Thursday, November 19, 2009

Forks in the Road

For those of us who have lived with a life plan and have followed it closely, forks in the road are upsetting. There is no other way of saying it. Do we travel the path we have laid out? Do we follow the new path? What are the benefits of both? What are the pitfalls? No one ever is able to answer these questions with certainty.

I have reached a fork. I have an opportunity to pick up extra hours at the job which was supposed to be a second job. But to do that would require that I back off of the hours I spend at my "real" job. Unfortunately, my "real" job is on one path and my second job is on another. If I pick up the extra hours, I would also have more time to pursue a path that I feel drawn down. I had a balance going for a while, until I was asked if I wanted more hours. Now I have a decision to make.

I'm not sure what I am going to do. But I do know one thing. I have been given an opportunity to examine my life. Examining your life every now and then is important to do. It is the only way to see if you are staying true to your honest self. Often, we are pulled off our course through insidious little ways. A good friend gets a bigger car so we start wanting a bigger car. A loved one gets us a gift certificate to a store that we have been reluctant to enter. Once we're there though, it feels good to indulge, again and again. We justify bad habits with poor excuses until we forget we once thought they were bad habits. We start chasing dollars instead of our dreams at work. They are all designed to pull us away from our true selves. But we are happiest when we are true to what we really want, and we need forks in the road to remind us to check where we are and where we are going. We are given an opportunity to slow down the pace, check the map, see where we are and decide how best to get to what we really want.

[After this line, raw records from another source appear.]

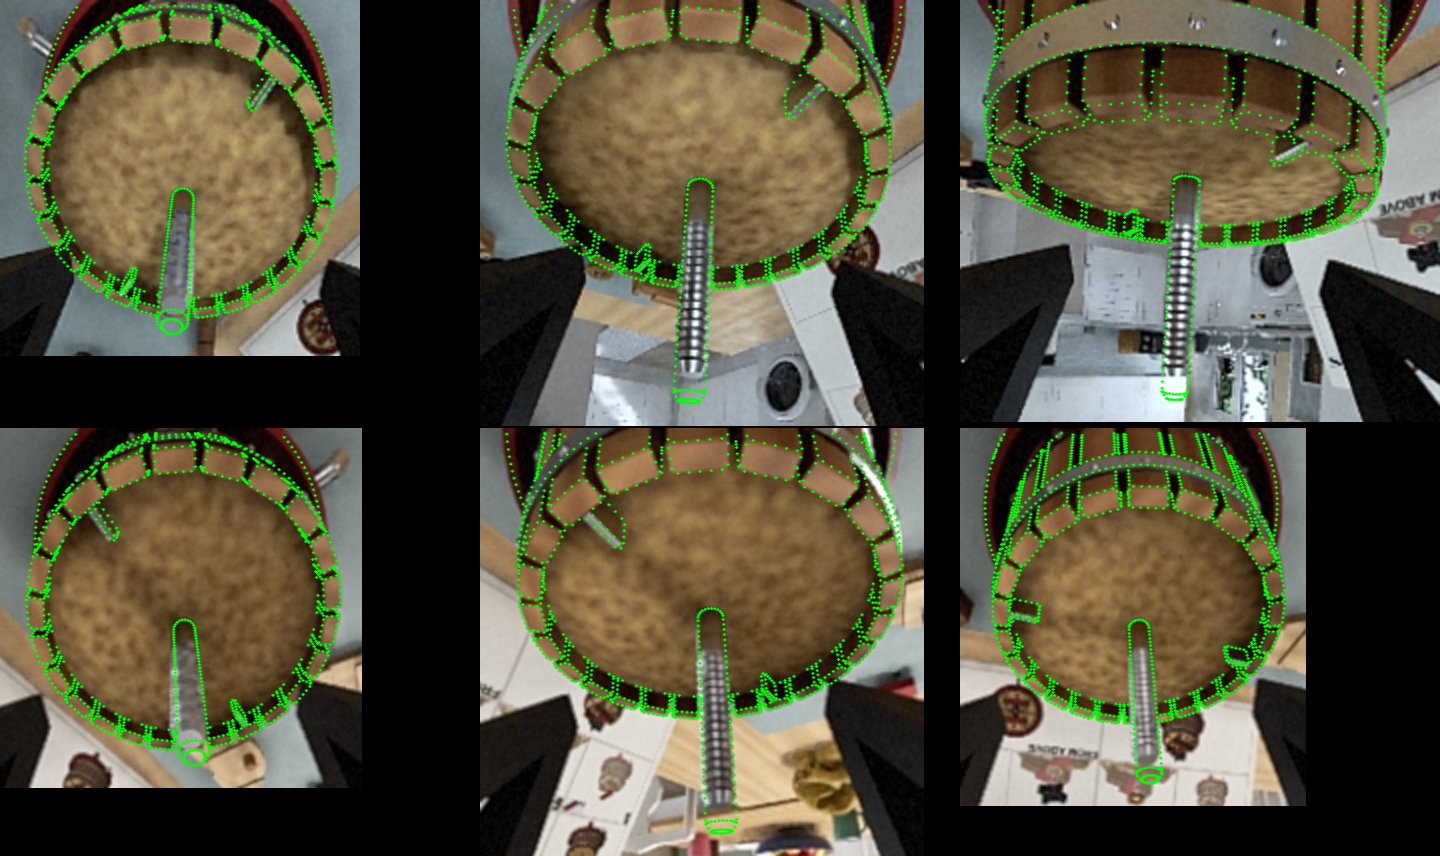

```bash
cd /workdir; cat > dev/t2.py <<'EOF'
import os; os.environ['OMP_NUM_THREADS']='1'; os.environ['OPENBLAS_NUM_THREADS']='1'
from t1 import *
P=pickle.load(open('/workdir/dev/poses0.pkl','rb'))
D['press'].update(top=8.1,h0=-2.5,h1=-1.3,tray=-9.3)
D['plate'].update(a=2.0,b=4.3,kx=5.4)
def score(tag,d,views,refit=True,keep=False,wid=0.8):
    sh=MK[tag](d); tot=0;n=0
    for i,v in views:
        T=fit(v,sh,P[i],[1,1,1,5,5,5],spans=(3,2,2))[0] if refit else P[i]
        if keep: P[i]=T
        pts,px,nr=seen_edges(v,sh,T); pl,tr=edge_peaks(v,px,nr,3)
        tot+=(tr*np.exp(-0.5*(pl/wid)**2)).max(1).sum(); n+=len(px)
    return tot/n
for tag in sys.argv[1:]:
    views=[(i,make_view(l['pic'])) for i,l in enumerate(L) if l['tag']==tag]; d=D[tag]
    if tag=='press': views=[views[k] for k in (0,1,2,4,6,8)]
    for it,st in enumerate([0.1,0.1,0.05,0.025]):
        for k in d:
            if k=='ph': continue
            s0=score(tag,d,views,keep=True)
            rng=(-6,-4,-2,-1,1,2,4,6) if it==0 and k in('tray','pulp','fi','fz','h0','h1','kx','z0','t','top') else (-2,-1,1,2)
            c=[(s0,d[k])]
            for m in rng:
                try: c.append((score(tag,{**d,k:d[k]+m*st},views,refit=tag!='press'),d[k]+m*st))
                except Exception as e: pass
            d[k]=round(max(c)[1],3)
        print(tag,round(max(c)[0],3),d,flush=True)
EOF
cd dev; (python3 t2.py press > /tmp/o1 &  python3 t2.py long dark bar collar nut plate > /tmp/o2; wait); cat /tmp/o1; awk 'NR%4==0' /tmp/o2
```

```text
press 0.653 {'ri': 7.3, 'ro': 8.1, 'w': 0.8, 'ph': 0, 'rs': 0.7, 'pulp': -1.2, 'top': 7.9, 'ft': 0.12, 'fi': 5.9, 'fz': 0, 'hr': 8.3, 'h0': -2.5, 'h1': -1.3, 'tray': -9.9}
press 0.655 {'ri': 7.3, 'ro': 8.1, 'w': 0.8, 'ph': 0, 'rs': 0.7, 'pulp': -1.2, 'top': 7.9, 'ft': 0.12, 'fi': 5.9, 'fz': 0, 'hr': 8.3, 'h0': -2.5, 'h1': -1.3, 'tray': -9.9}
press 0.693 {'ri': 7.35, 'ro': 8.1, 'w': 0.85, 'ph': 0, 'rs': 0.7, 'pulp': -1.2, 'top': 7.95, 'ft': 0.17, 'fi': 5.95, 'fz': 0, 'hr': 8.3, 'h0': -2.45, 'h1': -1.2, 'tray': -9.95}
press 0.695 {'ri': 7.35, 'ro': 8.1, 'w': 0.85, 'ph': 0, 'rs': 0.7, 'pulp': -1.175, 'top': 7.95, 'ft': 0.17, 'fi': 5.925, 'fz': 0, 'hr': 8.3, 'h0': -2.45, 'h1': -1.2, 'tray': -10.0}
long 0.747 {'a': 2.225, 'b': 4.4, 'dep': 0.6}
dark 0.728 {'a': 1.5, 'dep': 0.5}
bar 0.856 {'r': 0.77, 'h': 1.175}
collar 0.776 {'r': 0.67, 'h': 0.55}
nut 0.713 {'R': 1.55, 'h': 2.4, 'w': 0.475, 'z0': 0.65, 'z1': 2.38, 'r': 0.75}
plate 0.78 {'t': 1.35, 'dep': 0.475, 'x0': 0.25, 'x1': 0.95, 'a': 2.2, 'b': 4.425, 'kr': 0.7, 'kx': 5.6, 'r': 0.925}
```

I have to decide within the next few days. It will require discussion with my family to make sure that what I want doesn't clash with their needs and wants. It will require soul-searching to make sure that the potential consequences do not lead me away from who I really am. And there will be a leap of faith in there somewhere too. But I am thankful to have this opportunity to have to make this decision. And, some day soon, I will venture on with certainty.